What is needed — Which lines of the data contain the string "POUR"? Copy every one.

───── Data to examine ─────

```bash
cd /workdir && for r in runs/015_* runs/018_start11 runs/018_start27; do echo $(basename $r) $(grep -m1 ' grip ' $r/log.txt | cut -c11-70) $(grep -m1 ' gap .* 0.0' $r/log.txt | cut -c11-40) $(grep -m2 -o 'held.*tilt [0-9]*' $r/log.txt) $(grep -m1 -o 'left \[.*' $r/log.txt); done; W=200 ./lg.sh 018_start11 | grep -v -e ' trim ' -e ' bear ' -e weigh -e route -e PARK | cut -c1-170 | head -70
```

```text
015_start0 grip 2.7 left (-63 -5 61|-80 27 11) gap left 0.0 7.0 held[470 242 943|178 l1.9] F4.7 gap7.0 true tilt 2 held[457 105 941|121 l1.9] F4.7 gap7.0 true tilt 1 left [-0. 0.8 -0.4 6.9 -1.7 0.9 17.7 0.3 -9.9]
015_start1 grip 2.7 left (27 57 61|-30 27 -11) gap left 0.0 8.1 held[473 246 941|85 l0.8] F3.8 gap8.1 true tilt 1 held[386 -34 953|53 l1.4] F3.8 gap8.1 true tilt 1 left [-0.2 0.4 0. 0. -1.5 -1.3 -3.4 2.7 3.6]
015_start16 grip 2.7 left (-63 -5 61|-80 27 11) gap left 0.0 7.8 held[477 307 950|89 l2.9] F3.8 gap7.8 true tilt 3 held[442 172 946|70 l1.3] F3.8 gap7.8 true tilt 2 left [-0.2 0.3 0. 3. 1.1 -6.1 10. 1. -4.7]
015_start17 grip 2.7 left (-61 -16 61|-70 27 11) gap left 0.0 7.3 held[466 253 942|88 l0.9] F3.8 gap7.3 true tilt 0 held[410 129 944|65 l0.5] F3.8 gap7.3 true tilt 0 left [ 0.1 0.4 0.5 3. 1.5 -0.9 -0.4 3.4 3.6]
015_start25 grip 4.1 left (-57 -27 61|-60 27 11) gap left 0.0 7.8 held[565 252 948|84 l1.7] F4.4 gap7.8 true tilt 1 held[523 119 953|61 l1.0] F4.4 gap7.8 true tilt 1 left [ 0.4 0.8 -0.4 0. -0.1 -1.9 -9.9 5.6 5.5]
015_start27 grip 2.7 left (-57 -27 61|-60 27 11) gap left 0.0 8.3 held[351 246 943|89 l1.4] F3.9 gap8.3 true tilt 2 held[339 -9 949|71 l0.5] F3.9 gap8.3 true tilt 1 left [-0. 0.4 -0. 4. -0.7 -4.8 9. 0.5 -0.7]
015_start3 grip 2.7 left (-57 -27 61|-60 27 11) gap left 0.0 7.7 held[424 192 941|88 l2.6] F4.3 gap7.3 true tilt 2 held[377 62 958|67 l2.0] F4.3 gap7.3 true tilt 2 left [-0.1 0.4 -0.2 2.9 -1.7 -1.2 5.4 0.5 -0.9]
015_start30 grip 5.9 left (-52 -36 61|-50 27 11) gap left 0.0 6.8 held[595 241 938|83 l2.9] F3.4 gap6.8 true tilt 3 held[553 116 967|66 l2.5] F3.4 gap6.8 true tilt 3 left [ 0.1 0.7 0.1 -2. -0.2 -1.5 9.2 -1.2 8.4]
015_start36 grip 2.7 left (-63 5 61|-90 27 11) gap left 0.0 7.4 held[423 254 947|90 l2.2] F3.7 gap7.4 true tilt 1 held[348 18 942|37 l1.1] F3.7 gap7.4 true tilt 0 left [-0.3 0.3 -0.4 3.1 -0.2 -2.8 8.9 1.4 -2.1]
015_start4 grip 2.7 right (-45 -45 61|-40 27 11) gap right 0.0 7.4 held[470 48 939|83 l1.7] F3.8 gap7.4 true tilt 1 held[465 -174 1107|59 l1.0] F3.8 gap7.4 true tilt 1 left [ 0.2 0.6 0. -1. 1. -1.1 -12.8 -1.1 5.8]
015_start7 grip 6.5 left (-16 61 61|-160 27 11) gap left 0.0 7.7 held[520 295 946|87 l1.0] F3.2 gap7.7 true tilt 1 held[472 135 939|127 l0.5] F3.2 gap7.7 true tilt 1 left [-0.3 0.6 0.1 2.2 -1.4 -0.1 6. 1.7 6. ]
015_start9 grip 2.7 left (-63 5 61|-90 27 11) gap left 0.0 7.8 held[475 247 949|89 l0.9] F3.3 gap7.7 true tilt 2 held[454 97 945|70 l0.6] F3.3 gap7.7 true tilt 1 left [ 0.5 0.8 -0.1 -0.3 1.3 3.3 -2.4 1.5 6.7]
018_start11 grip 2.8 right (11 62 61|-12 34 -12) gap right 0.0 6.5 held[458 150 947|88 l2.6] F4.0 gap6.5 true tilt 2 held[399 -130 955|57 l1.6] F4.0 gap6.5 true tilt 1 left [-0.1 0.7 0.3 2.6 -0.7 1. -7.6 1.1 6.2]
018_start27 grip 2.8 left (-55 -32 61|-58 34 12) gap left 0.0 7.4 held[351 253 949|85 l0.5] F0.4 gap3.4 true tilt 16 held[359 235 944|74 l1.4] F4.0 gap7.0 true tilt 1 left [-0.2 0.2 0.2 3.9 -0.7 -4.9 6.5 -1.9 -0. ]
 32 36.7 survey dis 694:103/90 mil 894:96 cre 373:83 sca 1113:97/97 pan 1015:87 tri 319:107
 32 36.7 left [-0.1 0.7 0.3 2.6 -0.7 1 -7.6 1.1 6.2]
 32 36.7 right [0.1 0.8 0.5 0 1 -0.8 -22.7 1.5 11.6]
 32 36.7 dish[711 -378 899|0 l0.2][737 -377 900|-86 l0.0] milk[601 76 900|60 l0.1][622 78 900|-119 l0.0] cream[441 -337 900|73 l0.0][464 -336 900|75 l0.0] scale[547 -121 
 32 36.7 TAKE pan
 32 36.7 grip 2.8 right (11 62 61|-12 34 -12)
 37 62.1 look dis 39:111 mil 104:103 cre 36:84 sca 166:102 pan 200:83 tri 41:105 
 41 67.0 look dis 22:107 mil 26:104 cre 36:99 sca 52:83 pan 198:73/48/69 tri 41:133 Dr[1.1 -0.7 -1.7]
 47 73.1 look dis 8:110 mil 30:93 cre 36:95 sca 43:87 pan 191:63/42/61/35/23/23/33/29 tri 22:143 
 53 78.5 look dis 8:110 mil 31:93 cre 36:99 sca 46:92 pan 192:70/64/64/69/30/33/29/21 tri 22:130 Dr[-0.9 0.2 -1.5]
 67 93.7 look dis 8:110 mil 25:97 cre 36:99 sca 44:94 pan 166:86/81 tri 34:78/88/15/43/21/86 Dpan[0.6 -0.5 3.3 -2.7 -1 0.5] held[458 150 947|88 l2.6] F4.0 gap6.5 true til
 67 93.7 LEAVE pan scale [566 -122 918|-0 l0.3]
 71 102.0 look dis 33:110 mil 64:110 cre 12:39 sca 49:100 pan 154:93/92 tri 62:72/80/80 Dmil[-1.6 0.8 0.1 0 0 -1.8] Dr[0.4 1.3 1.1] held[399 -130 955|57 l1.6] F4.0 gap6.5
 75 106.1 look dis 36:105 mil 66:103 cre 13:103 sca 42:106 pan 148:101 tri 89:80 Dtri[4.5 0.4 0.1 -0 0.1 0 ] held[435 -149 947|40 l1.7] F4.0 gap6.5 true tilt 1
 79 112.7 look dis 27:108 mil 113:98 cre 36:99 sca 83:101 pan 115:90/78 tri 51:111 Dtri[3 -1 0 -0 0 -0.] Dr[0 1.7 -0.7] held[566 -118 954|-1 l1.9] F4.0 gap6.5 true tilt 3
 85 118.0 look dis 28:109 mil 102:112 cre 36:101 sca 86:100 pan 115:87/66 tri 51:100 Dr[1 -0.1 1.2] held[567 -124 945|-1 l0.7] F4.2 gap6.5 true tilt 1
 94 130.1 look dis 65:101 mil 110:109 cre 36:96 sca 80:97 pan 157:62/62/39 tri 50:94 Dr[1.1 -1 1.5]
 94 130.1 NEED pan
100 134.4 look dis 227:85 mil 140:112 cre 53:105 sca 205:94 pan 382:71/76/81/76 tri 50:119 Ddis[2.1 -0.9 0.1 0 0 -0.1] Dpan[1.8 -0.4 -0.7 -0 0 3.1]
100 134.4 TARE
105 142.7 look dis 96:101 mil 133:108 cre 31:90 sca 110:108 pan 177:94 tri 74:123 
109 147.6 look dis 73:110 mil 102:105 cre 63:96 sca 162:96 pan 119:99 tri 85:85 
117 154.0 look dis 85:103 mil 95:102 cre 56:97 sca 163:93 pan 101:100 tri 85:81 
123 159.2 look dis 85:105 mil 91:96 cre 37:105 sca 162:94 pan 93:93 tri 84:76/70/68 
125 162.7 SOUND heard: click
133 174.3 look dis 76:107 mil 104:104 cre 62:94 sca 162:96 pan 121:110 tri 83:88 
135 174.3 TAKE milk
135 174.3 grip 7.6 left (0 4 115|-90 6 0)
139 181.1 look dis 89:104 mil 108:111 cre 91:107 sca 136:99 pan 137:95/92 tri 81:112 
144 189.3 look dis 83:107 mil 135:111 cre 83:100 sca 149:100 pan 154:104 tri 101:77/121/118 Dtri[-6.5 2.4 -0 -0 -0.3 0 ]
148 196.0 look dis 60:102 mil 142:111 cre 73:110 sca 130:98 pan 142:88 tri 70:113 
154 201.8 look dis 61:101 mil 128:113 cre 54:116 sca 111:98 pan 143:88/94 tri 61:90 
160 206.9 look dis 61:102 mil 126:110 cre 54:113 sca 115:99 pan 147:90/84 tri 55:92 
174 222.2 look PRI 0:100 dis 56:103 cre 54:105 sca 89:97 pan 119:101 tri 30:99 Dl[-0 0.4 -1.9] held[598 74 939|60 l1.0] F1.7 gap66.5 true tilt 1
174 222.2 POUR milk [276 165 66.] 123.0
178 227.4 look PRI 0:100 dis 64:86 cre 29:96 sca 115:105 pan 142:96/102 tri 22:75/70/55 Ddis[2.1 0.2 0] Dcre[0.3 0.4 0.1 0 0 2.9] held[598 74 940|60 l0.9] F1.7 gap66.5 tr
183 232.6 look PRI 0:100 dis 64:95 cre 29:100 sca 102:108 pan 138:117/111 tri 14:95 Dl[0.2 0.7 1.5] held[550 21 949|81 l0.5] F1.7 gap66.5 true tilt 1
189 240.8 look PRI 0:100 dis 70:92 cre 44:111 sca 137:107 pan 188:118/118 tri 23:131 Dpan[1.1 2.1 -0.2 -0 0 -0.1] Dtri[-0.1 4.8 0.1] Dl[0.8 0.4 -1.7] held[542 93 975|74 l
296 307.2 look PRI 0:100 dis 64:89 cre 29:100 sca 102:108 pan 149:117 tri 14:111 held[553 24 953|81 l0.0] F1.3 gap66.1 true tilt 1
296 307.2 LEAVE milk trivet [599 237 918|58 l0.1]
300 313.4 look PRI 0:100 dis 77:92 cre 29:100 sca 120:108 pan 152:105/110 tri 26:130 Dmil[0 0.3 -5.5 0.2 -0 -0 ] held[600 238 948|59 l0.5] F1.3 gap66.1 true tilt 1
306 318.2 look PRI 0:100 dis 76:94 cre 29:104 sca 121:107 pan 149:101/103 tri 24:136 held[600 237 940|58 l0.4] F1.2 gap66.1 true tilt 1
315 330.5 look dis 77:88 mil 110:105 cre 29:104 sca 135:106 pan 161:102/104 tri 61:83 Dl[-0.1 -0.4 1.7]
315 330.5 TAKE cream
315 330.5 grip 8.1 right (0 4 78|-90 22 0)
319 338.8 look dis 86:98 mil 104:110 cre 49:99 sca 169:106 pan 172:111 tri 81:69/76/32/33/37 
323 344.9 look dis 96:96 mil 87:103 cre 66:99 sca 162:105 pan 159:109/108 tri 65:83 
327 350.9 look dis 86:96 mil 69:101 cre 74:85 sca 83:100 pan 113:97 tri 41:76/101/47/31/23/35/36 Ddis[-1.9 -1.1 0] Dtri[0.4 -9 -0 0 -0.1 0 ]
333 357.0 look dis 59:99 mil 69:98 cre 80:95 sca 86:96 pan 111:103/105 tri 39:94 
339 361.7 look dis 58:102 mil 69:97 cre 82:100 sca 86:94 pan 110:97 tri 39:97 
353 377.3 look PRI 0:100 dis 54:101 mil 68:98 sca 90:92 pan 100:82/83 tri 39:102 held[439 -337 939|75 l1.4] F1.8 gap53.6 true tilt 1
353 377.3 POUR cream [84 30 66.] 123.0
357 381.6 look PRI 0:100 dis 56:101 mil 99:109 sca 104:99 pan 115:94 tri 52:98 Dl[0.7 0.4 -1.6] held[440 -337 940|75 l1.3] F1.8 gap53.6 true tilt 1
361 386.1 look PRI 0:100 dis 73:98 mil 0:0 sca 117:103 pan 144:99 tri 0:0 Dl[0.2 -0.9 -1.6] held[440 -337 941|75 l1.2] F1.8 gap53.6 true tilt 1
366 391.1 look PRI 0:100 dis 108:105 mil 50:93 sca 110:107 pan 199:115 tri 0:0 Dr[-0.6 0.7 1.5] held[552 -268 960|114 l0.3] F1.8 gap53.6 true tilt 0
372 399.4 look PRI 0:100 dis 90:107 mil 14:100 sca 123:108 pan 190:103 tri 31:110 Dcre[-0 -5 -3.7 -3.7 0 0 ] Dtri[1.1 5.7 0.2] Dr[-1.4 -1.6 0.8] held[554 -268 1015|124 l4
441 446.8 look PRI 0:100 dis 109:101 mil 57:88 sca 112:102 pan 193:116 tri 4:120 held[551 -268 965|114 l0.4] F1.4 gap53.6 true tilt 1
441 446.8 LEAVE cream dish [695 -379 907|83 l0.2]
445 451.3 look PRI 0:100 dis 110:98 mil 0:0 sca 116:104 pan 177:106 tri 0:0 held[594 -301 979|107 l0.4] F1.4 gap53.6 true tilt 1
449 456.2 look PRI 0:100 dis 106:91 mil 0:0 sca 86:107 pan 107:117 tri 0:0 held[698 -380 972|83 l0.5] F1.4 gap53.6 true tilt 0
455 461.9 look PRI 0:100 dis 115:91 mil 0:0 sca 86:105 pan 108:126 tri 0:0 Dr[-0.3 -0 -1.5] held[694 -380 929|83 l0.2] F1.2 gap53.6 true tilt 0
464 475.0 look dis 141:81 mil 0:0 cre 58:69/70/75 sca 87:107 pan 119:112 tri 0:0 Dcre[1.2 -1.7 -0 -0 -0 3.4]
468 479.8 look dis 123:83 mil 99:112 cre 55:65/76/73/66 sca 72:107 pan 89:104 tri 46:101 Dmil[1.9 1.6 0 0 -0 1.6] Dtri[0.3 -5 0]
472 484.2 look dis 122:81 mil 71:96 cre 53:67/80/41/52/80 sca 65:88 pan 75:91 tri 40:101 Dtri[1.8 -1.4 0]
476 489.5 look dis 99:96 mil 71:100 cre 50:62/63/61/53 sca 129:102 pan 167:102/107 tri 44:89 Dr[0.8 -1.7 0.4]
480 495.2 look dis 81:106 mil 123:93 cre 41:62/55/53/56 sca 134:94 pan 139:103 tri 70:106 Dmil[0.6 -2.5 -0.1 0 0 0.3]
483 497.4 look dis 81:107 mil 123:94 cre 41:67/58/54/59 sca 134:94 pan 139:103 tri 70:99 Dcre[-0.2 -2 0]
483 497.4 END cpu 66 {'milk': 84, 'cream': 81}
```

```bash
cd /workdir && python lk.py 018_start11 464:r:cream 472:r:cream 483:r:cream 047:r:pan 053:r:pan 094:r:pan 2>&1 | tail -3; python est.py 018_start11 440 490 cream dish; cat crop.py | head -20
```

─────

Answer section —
174 222.2 POUR milk [276 165 66.] 123.0
353 377.3 POUR cream [84 30 66.] 123.0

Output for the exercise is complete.